Publié en 1986 dans la collection Présence du Futur de Denoël, le troisième roman d’Antoine Volodine, couronné par le Grand Prix de la Science-Fiction Française en 1987, creusait plusieurs sillons abordés dès l’origine dans « Biographie comparée de Jorian Murgrave », mais introduisait aussi un motif qui se développera en foisonnant dans l’œuvre ultérieure.

Premier sillon, celui de l’interrogatoire comme figure centrale du rapport entre vainqueurs et vaincus putatifs : s’il était évoqué en creux dans « Biographie comparée de Jorian Murgrave » (où seules les investigations liées au contrôle et à la déstabilisation des rêves du criminel captif étaient détaillées), s’il apparaissait brièvement dans « Un navire de nulle part », sous une forme relativement classique, tant chez les Tchékistes que chez les sorciers oppositionnels, il se déploie ici dans toute sa puissance, occupant presque toute la scène, puisque les récits dans le récit sont bien les confessions, arrachées comme – malignement (voir ci-après) – spontanées d’un captif. C’est toutefois dans « Le nom des singes » que la forme ultime de l’interrogatoire fusionnel se révèlera pleinement, comme l’analyse magnifiquement Lionel Ruffel dans son « Volodine post-exotique ».
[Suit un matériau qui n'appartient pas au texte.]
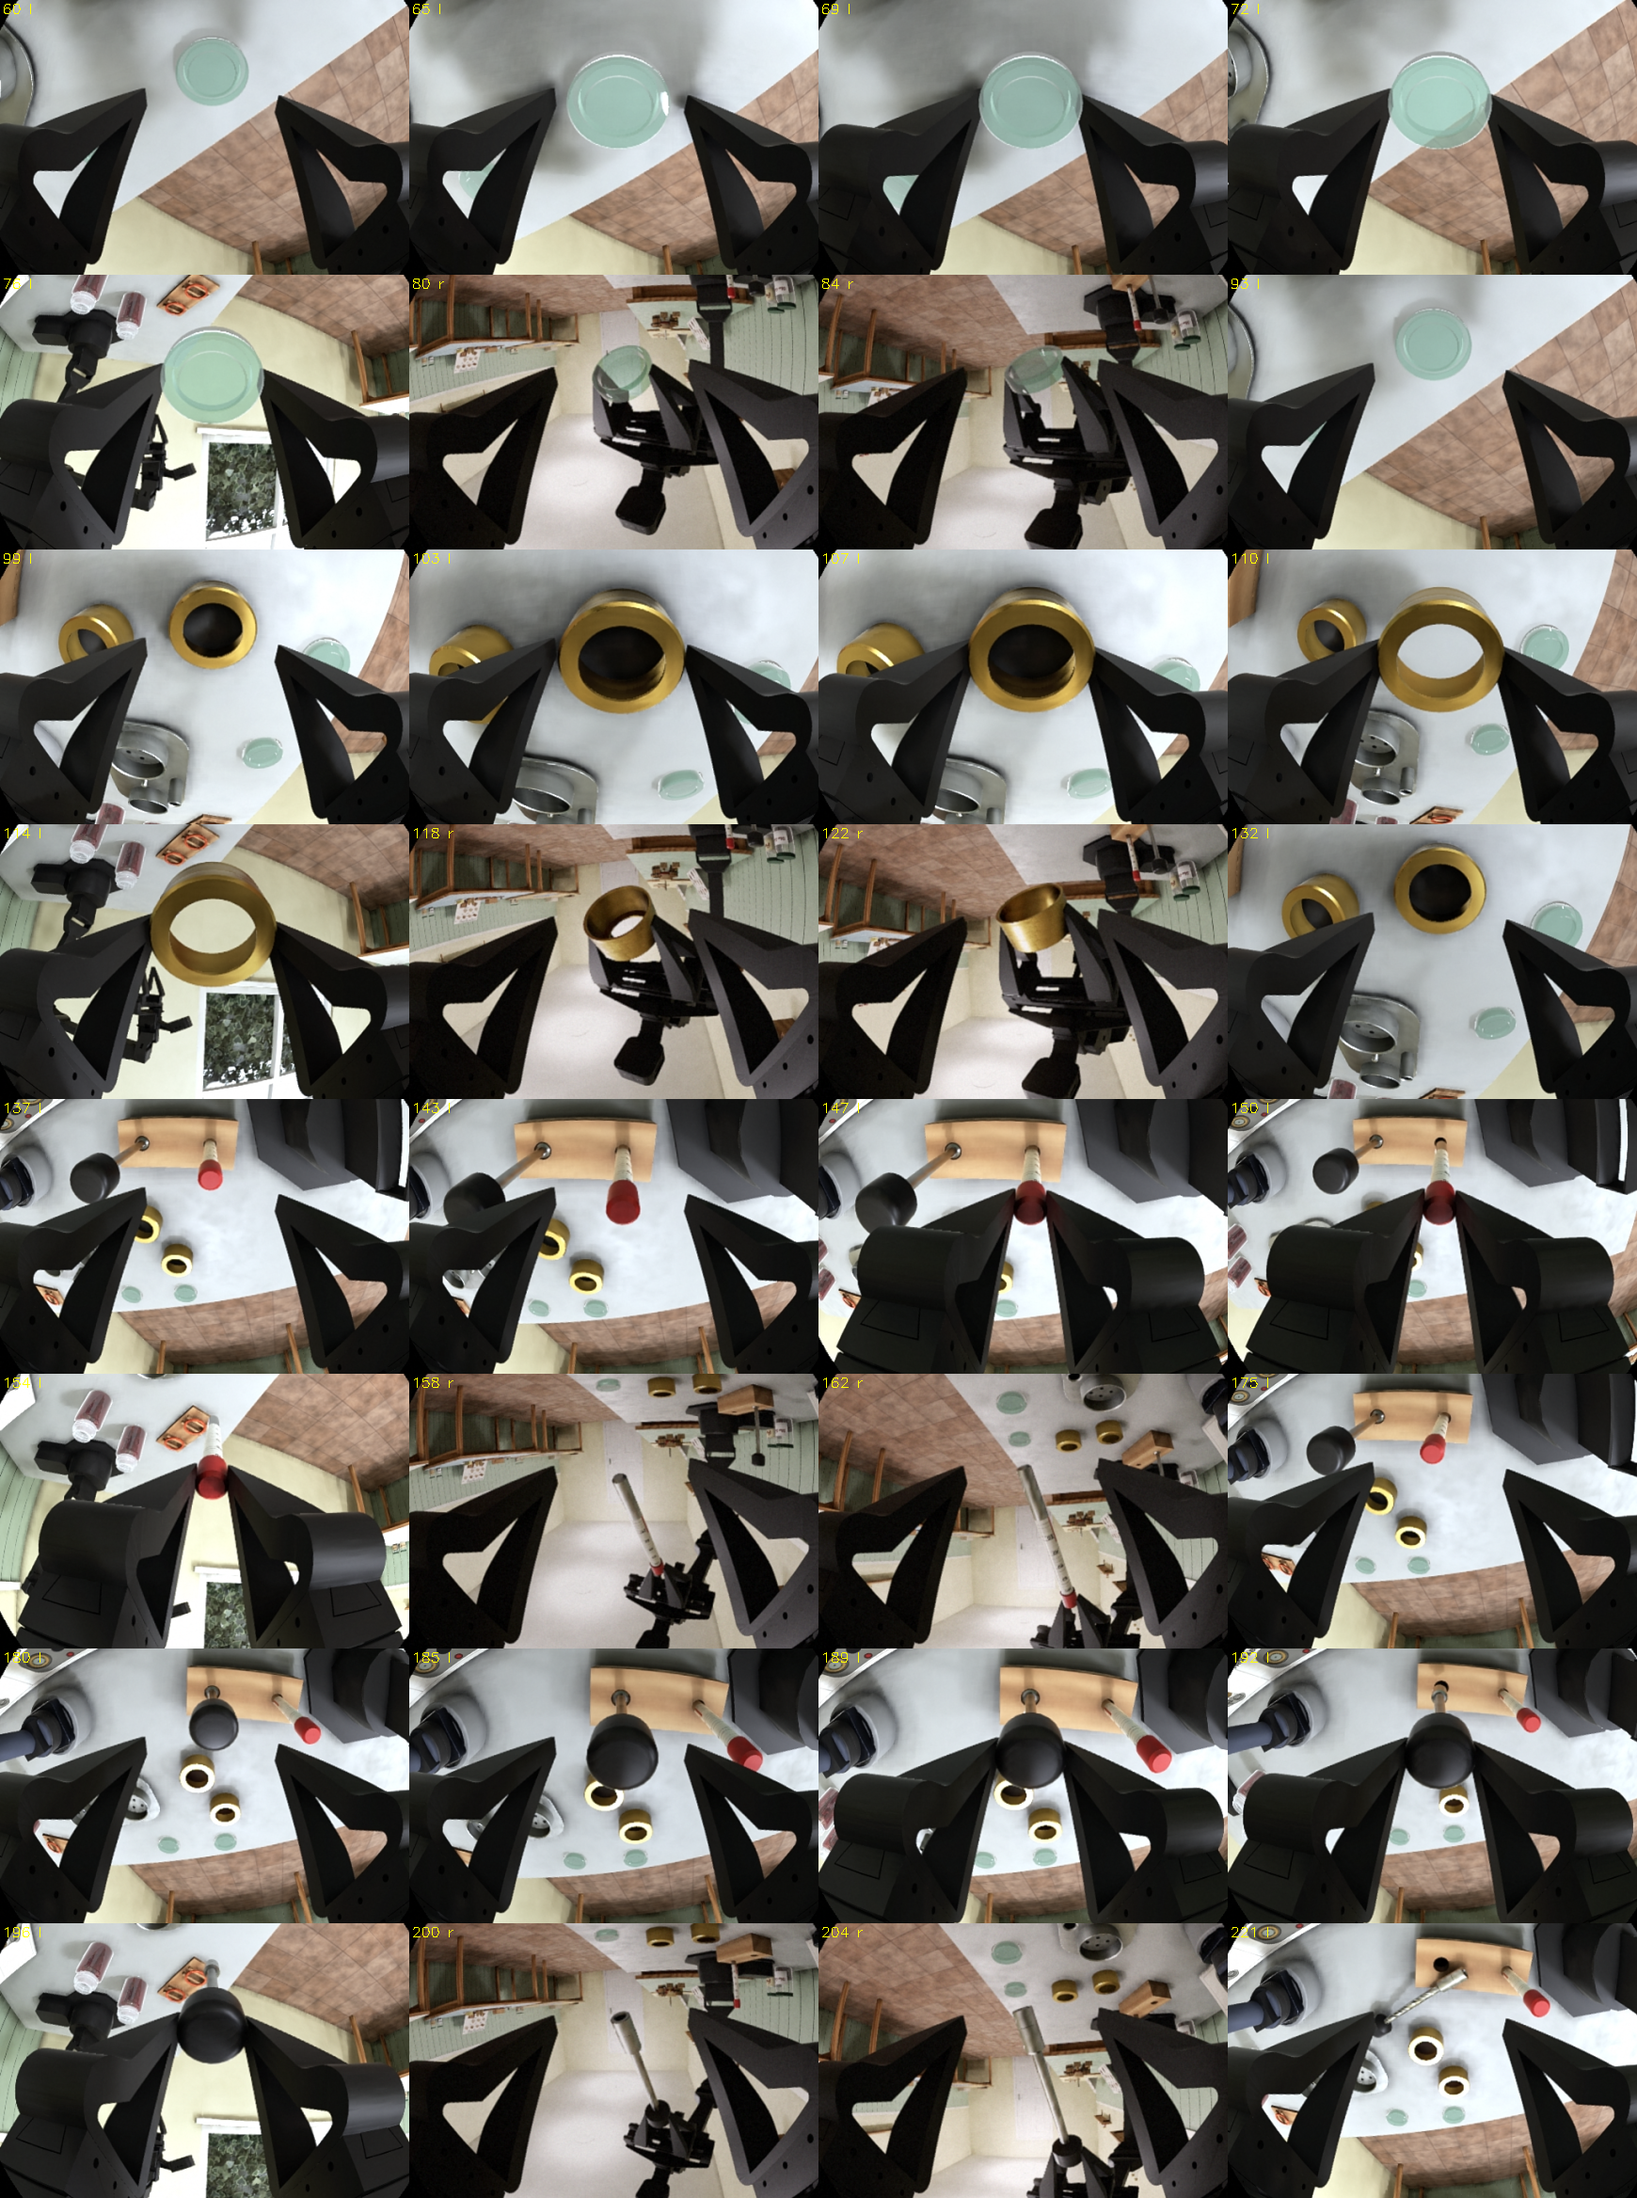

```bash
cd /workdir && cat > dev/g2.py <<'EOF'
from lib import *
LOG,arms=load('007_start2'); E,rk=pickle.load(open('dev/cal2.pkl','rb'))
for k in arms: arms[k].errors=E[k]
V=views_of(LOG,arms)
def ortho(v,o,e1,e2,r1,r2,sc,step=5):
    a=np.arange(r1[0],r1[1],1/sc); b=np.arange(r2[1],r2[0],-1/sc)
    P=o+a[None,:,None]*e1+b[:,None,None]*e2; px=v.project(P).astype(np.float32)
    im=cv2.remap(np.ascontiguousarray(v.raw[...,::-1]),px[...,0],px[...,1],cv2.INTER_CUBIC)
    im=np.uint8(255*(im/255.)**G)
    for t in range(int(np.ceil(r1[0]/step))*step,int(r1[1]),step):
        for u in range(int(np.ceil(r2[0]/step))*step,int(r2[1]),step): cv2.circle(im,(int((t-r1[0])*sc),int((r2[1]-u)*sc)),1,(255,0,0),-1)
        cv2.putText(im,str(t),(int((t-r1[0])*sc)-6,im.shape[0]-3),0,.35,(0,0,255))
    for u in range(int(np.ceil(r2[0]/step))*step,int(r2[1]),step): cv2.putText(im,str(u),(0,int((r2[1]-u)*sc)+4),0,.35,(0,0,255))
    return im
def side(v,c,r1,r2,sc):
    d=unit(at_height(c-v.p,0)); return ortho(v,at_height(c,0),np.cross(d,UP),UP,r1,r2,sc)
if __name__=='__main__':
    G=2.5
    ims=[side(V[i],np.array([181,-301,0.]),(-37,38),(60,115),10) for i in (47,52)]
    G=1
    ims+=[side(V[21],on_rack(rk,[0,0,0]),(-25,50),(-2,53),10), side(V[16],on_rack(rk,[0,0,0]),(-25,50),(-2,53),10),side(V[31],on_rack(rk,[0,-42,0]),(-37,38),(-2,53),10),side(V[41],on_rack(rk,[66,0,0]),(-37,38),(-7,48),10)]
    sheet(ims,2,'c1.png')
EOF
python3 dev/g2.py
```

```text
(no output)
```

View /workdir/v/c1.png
« J’admets que ce que je hurle ne correspond pas souvent à ce que je chuchote pour moi-même. Il me semble que les enquêteurs ne s’en rendent pas compte. Ce n’est du reste pas mon problème. Ils n’ont qu’à me poser des questions plus subtiles, au lieu de me faire répéter les mêmes phrases depuis le matin.
Plus fort, encore plus fort : mes cris résonnent sous les galeries de béton. Et cela ne suffit pas. Maintenant que j’ai commencé à vider mon sac, ils exigent une voix claire, une articulation impeccable.
« Parce que tu pouvais juger, à cet âge-là ? À trois ans ? »
Oui et non, juger, je ne sais pas. J’étais précoce mais je m’arrangeais pour le cacher – autour de moi rôdaient les adultes, qui tout en m’enseignant l’indépendance intellectuelle ne m’eussent pas permis de la mettre en évidence. J’étais souterrainement précoce ; je devais feindre sans cesse la non-existence, la soumission, l’obéissance taciturne. »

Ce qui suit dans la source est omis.